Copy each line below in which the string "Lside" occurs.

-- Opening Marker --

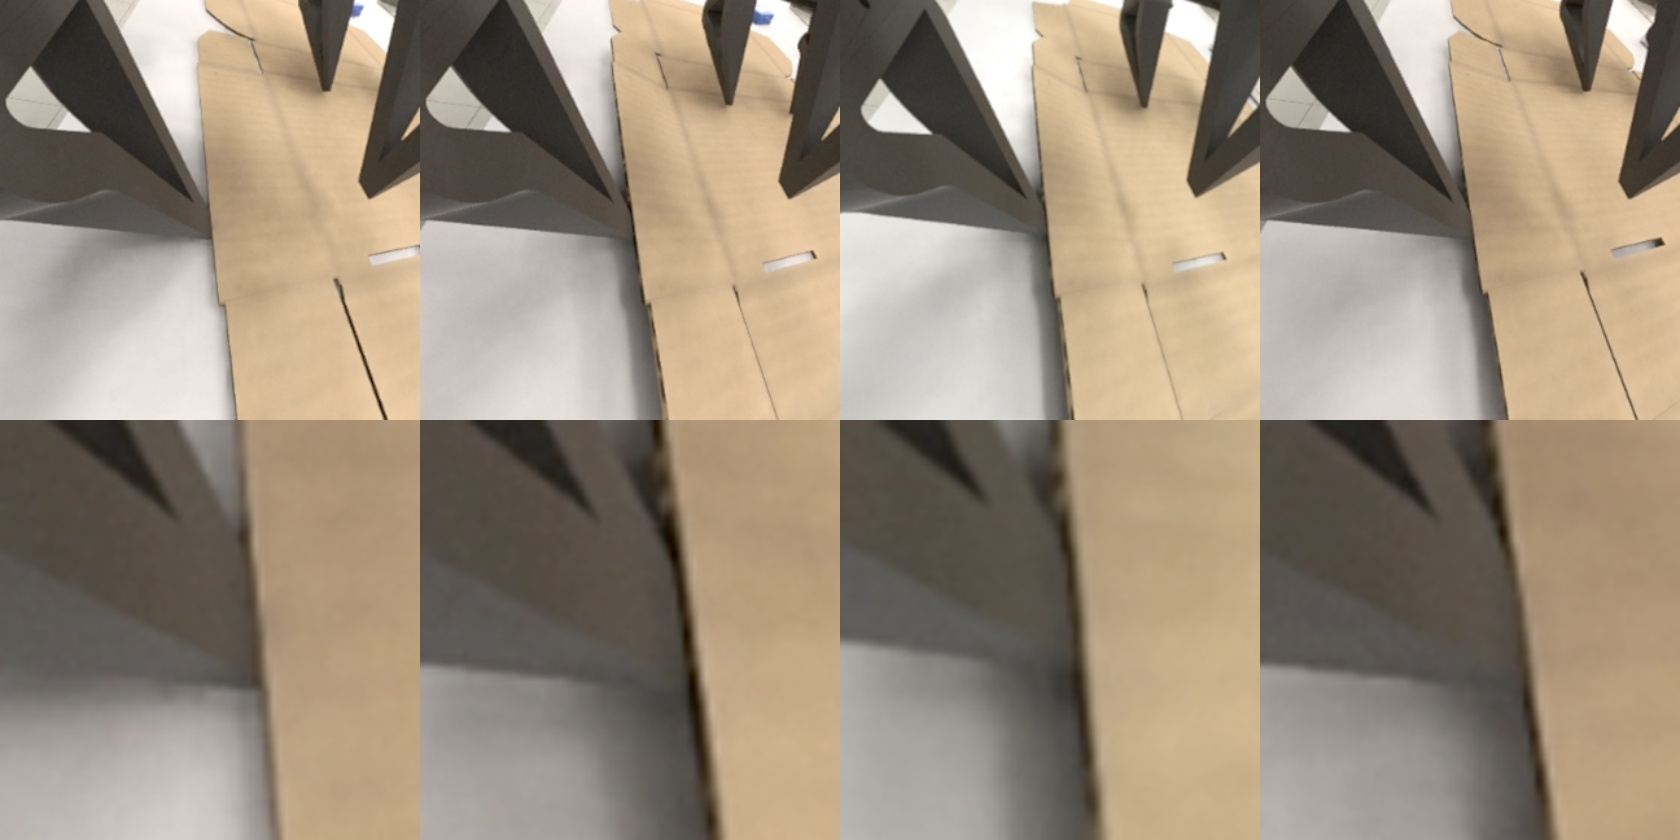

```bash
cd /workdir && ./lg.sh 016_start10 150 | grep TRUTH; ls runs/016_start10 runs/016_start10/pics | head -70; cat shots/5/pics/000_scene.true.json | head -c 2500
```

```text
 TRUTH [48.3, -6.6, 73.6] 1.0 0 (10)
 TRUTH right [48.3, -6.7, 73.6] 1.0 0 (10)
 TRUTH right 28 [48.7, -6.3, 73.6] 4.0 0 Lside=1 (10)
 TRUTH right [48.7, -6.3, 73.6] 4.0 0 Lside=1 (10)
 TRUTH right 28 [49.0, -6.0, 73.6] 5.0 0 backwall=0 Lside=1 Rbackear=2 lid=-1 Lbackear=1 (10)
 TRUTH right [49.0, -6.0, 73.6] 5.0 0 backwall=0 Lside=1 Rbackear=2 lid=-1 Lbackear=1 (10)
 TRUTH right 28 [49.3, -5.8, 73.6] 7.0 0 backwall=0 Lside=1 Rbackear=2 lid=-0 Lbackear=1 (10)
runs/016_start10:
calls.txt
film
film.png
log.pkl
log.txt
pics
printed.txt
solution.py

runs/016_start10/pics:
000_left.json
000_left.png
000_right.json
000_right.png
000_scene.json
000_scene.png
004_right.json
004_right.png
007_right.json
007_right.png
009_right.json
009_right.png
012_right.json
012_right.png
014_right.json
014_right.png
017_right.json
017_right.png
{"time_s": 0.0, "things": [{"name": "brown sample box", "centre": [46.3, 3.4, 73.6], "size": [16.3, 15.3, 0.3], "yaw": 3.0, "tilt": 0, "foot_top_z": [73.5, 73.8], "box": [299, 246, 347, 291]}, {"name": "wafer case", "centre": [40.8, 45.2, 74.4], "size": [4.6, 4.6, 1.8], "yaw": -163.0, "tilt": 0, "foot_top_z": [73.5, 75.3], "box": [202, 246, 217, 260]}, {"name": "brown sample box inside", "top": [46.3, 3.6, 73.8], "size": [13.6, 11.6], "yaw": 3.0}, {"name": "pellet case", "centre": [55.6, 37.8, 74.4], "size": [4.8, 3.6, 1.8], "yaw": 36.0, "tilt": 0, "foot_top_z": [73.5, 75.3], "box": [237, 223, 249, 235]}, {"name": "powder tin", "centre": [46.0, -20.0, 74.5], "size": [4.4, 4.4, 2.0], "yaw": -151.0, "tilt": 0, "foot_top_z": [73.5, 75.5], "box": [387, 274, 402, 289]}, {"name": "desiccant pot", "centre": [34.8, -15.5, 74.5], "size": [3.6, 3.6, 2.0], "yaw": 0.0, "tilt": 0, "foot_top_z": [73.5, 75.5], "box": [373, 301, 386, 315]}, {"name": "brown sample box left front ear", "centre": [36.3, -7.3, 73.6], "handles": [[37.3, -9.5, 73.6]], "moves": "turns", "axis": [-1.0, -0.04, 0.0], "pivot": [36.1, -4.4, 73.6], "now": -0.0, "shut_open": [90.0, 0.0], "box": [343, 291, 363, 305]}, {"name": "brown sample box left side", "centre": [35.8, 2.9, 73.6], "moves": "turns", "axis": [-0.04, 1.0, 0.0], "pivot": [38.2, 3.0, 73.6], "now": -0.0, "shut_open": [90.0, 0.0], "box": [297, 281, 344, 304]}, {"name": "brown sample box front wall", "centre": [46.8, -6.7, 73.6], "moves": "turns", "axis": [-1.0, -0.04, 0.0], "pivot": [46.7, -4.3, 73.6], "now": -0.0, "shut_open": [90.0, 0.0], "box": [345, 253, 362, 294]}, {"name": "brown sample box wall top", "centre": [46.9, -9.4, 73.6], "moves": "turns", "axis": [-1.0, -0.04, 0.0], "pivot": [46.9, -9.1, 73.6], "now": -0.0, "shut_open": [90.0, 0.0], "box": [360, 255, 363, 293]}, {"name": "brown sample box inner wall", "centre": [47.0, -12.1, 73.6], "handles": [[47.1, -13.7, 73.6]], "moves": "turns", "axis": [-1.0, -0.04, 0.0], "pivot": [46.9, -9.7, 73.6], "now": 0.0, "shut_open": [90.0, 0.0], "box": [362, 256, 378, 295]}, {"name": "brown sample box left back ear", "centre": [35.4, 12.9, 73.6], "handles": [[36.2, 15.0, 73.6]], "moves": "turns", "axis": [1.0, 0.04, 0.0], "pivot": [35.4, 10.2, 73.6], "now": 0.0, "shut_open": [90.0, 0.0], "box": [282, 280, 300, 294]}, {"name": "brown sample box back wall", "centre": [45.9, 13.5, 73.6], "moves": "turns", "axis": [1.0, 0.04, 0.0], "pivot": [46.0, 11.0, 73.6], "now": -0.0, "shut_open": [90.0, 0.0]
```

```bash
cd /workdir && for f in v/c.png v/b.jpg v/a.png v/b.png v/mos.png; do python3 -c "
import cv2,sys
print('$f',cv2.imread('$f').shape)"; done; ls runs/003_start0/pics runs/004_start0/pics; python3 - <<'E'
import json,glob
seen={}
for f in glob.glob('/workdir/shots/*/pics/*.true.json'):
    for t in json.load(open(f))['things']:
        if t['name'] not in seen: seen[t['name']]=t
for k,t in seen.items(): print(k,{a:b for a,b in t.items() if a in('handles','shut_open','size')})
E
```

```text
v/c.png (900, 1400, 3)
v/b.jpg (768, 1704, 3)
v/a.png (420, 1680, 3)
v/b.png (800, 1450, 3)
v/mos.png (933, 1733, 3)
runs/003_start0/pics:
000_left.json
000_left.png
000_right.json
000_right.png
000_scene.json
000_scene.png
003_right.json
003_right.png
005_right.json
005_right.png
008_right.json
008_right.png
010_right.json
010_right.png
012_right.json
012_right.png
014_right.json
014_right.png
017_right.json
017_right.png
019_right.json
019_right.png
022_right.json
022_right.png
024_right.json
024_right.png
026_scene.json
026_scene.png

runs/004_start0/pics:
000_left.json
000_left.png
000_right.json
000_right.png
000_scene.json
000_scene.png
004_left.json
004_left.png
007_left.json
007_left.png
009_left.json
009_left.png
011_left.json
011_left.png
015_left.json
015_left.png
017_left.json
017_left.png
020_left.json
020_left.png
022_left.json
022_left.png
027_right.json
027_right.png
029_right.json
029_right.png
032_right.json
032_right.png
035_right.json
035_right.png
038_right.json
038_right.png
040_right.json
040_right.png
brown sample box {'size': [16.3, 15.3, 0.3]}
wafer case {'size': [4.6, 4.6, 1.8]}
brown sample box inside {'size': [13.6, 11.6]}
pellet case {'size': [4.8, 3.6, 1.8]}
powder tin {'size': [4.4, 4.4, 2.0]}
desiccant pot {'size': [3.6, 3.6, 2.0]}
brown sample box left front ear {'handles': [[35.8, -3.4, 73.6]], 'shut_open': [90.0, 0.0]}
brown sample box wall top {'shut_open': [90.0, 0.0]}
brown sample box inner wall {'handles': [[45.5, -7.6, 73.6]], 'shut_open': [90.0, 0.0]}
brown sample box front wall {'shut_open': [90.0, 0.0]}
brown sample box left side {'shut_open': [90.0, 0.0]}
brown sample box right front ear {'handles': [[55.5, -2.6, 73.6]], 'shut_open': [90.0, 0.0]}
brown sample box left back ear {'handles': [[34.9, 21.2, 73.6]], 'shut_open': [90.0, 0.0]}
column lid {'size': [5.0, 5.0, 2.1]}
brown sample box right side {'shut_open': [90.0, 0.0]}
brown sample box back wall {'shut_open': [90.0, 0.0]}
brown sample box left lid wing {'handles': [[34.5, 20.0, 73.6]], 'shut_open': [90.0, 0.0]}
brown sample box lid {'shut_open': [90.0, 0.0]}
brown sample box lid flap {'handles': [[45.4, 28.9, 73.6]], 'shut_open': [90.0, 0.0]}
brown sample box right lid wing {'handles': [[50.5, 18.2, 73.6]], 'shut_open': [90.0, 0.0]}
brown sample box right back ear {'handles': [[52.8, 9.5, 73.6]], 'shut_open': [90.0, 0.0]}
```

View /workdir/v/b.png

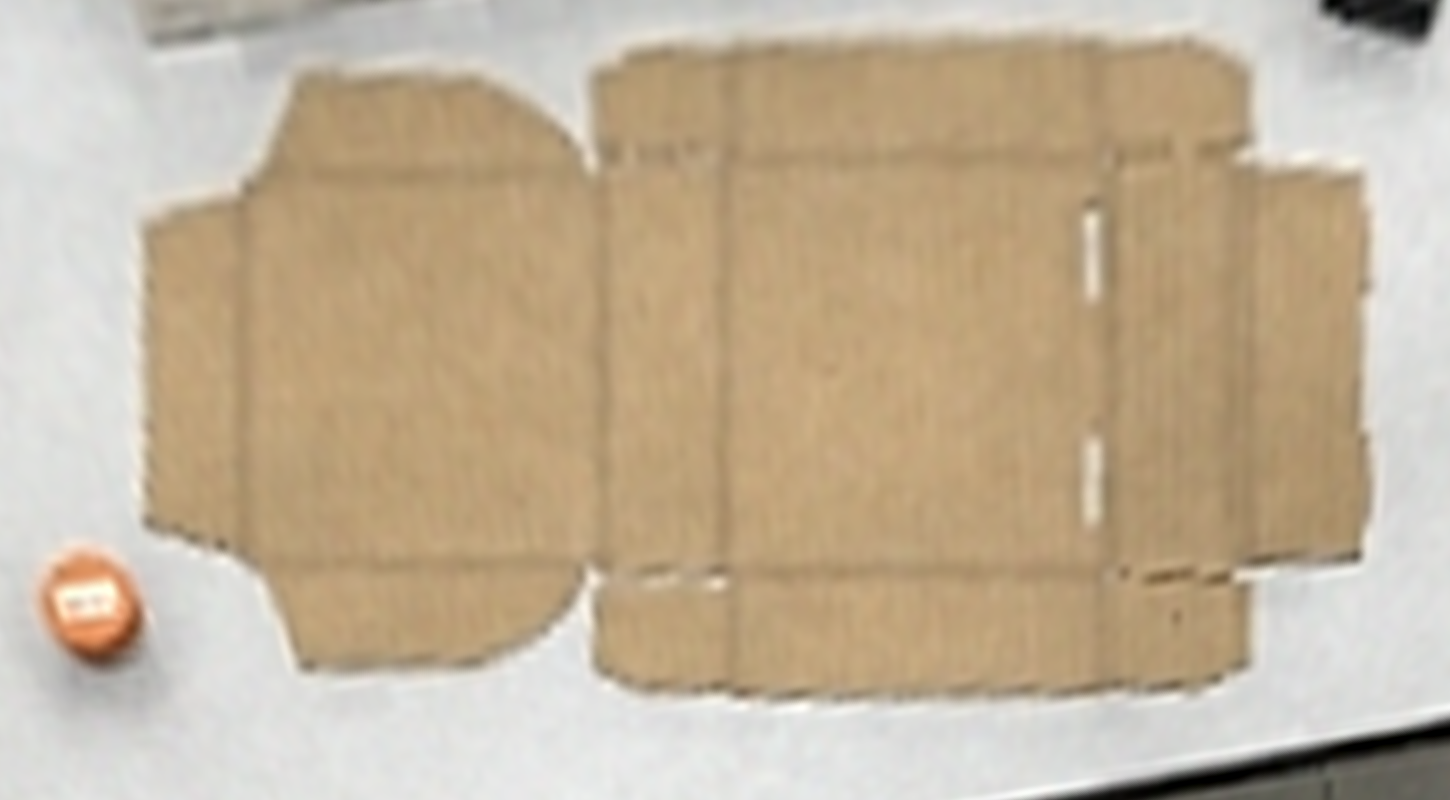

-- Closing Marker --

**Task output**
 TRUTH right 28 [48.7, -6.3, 73.6] 4.0 0 Lside=1 (10)
 TRUTH right [48.7, -6.3, 73.6] 4.0 0 Lside=1 (10)
 TRUTH right 28 [49.0, -6.0, 73.6] 5.0 0 backwall=0 Lside=1 Rbackear=2 lid=-1 Lbackear=1 (10)
 TRUTH right [49.0, -6.0, 73.6] 5.0 0 backwall=0 Lside=1 Rbackear=2 lid=-1 Lbackear=1 (10)
 TRUTH right 28 [49.3, -5.8, 73.6] 7.0 0 backwall=0 Lside=1 Rbackear=2 lid=-0 Lbackear=1 (10)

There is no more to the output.